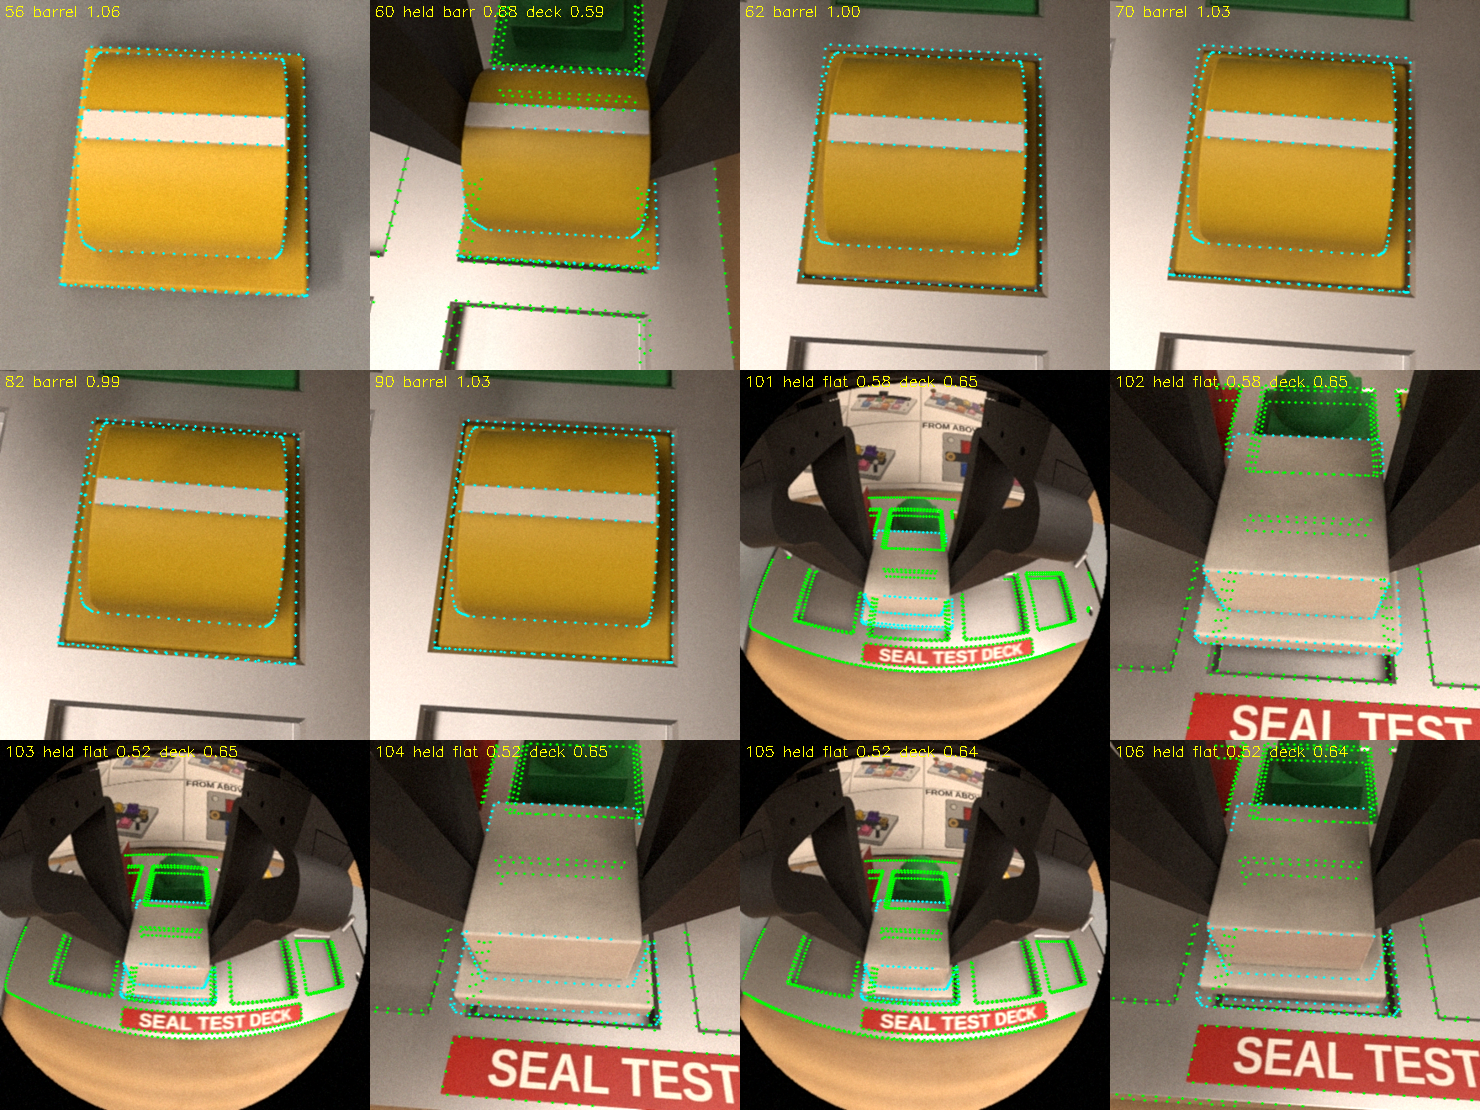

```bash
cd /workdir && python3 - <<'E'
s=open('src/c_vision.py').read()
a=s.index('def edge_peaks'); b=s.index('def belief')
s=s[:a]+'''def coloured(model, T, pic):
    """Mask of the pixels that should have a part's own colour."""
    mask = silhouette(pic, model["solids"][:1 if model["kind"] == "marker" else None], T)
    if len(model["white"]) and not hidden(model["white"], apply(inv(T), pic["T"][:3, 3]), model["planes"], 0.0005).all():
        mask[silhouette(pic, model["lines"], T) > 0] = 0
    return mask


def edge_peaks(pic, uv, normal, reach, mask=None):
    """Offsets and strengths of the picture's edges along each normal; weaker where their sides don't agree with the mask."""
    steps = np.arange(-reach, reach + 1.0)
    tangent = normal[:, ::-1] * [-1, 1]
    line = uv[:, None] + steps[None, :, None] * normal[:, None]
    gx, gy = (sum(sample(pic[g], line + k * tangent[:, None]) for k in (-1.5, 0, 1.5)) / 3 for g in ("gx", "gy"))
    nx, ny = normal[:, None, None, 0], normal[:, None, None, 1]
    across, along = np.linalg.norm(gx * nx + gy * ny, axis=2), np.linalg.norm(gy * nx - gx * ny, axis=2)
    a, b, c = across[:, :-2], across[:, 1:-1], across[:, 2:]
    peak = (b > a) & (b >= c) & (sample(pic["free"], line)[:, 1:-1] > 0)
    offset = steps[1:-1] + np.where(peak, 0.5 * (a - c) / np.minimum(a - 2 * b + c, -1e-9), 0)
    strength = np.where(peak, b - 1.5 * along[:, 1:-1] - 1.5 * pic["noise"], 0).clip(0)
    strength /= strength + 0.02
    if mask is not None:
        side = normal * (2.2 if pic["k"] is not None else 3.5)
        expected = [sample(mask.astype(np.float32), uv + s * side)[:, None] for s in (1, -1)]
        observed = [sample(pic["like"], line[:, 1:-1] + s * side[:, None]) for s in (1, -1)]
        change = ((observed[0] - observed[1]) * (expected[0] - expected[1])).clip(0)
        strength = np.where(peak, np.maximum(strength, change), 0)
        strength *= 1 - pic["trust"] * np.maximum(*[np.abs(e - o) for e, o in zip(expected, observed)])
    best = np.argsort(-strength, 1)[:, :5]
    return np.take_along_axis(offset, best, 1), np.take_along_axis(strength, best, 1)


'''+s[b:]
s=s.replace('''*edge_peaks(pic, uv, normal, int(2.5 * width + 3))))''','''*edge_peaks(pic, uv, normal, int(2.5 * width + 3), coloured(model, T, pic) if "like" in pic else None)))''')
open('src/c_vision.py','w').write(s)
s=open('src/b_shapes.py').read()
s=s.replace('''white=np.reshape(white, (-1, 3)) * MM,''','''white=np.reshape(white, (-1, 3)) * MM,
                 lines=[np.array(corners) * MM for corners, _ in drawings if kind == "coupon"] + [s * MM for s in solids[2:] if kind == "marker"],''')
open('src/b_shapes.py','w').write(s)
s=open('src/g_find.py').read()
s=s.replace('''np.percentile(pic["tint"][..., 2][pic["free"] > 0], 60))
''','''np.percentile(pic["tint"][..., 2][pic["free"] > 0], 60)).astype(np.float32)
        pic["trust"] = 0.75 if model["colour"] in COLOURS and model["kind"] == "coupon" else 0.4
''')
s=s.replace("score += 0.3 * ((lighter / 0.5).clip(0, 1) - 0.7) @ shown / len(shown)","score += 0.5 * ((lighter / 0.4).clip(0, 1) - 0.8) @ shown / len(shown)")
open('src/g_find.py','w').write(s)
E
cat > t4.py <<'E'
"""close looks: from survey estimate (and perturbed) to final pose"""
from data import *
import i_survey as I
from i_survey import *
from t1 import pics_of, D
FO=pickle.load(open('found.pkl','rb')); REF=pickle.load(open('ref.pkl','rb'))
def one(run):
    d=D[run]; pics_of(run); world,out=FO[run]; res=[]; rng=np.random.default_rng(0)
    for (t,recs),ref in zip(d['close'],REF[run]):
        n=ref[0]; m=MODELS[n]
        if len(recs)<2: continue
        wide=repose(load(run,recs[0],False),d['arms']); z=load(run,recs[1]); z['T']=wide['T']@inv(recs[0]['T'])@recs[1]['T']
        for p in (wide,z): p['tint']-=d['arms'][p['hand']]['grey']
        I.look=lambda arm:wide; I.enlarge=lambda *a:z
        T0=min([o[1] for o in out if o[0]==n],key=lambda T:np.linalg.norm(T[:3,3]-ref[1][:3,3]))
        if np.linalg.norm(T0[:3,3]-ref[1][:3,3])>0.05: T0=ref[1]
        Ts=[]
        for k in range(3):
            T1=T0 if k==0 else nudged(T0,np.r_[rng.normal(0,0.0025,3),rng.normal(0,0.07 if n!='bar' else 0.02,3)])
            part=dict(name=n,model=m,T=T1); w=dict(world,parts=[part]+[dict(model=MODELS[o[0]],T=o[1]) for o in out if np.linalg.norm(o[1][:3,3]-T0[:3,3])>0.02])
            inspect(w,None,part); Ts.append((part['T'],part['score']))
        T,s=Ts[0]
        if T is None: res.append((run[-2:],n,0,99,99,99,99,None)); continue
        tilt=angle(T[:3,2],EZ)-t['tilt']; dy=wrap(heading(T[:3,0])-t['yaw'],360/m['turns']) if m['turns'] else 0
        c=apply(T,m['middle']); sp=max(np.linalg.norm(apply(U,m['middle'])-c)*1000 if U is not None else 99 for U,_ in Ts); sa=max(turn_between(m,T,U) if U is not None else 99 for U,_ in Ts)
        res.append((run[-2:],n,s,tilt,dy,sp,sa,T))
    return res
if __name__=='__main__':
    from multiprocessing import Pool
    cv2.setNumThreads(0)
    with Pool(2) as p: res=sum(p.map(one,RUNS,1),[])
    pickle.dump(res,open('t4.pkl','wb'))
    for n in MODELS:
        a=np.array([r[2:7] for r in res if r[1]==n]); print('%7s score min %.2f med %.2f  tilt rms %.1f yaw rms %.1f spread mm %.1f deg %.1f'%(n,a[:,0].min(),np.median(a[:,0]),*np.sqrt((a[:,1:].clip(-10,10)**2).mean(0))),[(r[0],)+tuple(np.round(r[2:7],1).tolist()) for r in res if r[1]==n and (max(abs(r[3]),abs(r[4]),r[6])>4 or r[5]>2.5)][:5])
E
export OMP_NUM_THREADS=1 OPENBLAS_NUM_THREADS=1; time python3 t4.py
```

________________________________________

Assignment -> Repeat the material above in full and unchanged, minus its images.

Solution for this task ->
```bash
cd /workdir && python3 - <<'E'
s=open('src/c_vision.py').read()
a=s.index('def edge_peaks'); b=s.index('def belief')
s=s[:a]+'''def coloured(model, T, pic):
    """Mask of the pixels that should have a part's own colour."""
    mask = silhouette(pic, model["solids"][:1 if model["kind"] == "marker" else None], T)
    if len(model["white"]) and not hidden(model["white"], apply(inv(T), pic["T"][:3, 3]), model["planes"], 0.0005).all():
        mask[silhouette(pic, model["lines"], T) > 0] = 0
    return mask


def edge_peaks(pic, uv, normal, reach, mask=None):
    """Offsets and strengths of the picture's edges along each normal; weaker where their sides don't agree with the mask."""
    steps = np.arange(-reach, reach + 1.0)
    tangent = normal[:, ::-1] * [-1, 1]
    line = uv[:, None] + steps[None, :, None] * normal[:, None]
    gx, gy = (sum(sample(pic[g], line + k * tangent[:, None]) for k in (-1.5, 0, 1.5)) / 3 for g in ("gx", "gy"))
    nx, ny = normal[:, None, None, 0], normal[:, None, None, 1]
    across, along = np.linalg.norm(gx * nx + gy * ny, axis=2), np.linalg.norm(gy * nx - gx * ny, axis=2)
    a, b, c = across[:, :-2], across[:, 1:-1], across[:, 2:]
    peak = (b > a) & (b >= c) & (sample(pic["free"], line)[:, 1:-1] > 0)
    offset = steps[1:-1] + np.where(peak, 0.5 * (a - c) / np.minimum(a - 2 * b + c, -1e-9), 0)
    strength = np.where(peak, b - 1.5 * along[:, 1:-1] - 1.5 * pic["noise"], 0).clip(0)
    strength /= strength + 0.02
    if mask is not None:
        side = normal * (2.2 if pic["k"] is not None else 3.5)
        expected = [sample(mask.astype(np.float32), uv + s * side)[:, None] for s in (1, -1)]
        observed = [sample(pic["like"], line[:, 1:-1] + s * side[:, None]) for s in (1, -1)]
        change = ((observed[0] - observed[1]) * (expected[0] - expected[1])).clip(0)
        strength = np.where(peak, np.maximum(strength, change), 0)
        strength *= 1 - pic["trust"] * np.maximum(*[np.abs(e - o) for e, o in zip(expected, observed)])
    best = np.argsort(-strength, 1)[:, :5]
    return np.take_along_axis(offset, best, 1), np.take_along_axis(strength, best, 1)


'''+s[b:]
s=s.replace('''*edge_peaks(pic, uv, normal, int(2.5 * width + 3))))''','''*edge_peaks(pic, uv, normal, int(2.5 * width + 3), coloured(model, T, pic) if "like" in pic else None)))''')
open('src/c_vision.py','w').write(s)
s=open('src/b_shapes.py').read()
s=s.replace('''white=np.reshape(white, (-1, 3)) * MM,''','''white=np.reshape(white, (-1, 3)) * MM,
                 lines=[np.array(corners) * MM for corners, _ in drawings if kind == "coupon"] + [s * MM for s in solids[2:] if kind == "marker"],''')
open('src/b_shapes.py','w').write(s)
s=open('src/g_find.py').read()
s=s.replace('''np.percentile(pic["tint"][..., 2][pic["free"] > 0], 60))
''','''np.percentile(pic["tint"][..., 2][pic["free"] > 0], 60)).astype(np.float32)
        pic["trust"] = 0.75 if model["colour"] in COLOURS and model["kind"] == "coupon" else 0.4
''')
s=s.replace("score += 0.3 * ((lighter / 0.5).clip(0, 1) - 0.7) @ shown / len(shown)","score += 0.5 * ((lighter / 0.4).clip(0, 1) - 0.8) @ shown / len(shown)")
open('src/g_find.py','w').write(s)
E
cat > t4.py <<'E'
"""close looks: from survey estimate (and perturbed) to final pose"""
from data import *
import i_survey as I
from i_survey import *
from t1 import pics_of, D
FO=pickle.load(open('found.pkl','rb')); REF=pickle.load(open('ref.pkl','rb'))
def one(run):
    d=D[run]; pics_of(run); world,out=FO[run]; res=[]; rng=np.random.default_rng(0)
    for (t,recs),ref in zip(d['close'],REF[run]):
        n=ref[0]; m=MODELS[n]
        if len(recs)<2: continue
        wide=repose(load(run,recs[0],False),d['arms']); z=load(run,recs[1]); z['T']=wide['T']@inv(recs[0]['T'])@recs[1]['T']
        for p in (wide,z): p['tint']-=d['arms'][p['hand']]['grey']
        I.look=lambda arm:wide; I.enlarge=lambda *a:z
        T0=min([o[1] for o in out if o[0]==n],key=lambda T:np.linalg.norm(T[:3,3]-ref[1][:3,3]))
        if np.linalg.norm(T0[:3,3]-ref[1][:3,3])>0.05: T0=ref[1]
        Ts=[]
        for k in range(3):
            T1=T0 if k==0 else nudged(T0,np.r_[rng.normal(0,0.0025,3),rng.normal(0,0.07 if n!='bar' else 0.02,3)])
            part=dict(name=n,model=m,T=T1); w=dict(world,parts=[part]+[dict(model=MODELS[o[0]],T=o[1]) for o in out if np.linalg.norm(o[1][:3,3]-T0[:3,3])>0.02])
            inspect(w,None,part); Ts.append((part['T'],part['score']))
        T,s=Ts[0]
        if T is None: res.append((run[-2:],n,0,99,99,99,99,None)); continue
        tilt=angle(T[:3,2],EZ)-t['tilt']; dy=wrap(heading(T[:3,0])-t['yaw'],360/m['turns']) if m['turns'] else 0
        c=apply(T,m['middle']); sp=max(np.linalg.norm(apply(U,m['middle'])-c)*1000 if U is not None else 99 for U,_ in Ts); sa=max(turn_between(m,T,U) if U is not None else 99 for U,_ in Ts)
        res.append((run[-2:],n,s,tilt,dy,sp,sa,T))
    return res
if __name__=='__main__':
    from multiprocessing import Pool
    cv2.setNumThreads(0)
    with Pool(2) as p: res=sum(p.map(one,RUNS,1),[])
    pickle.dump(res,open('t4.pkl','wb'))
    for n in MODELS:
        a=np.array([r[2:7] for r in res if r[1]==n]); print('%7s score min %.2f med %.2f  tilt rms %.1f yaw rms %.1f spread mm %.1f deg %.1f'%(n,a[:,0].min(),np.median(a[:,0]),*np.sqrt((a[:,1:].clip(-10,10)**2).mean(0))),[(r[0],)+tuple(np.round(r[2:7],1).tolist()) for r in res if r[1]==n and (max(abs(r[3]),abs(r[4]),r[6])>4 or r[5]>2.5)][:5])
E
export OMP_NUM_THREADS=1 OPENBLAS_NUM_THREADS=1; time python3 t4.py
```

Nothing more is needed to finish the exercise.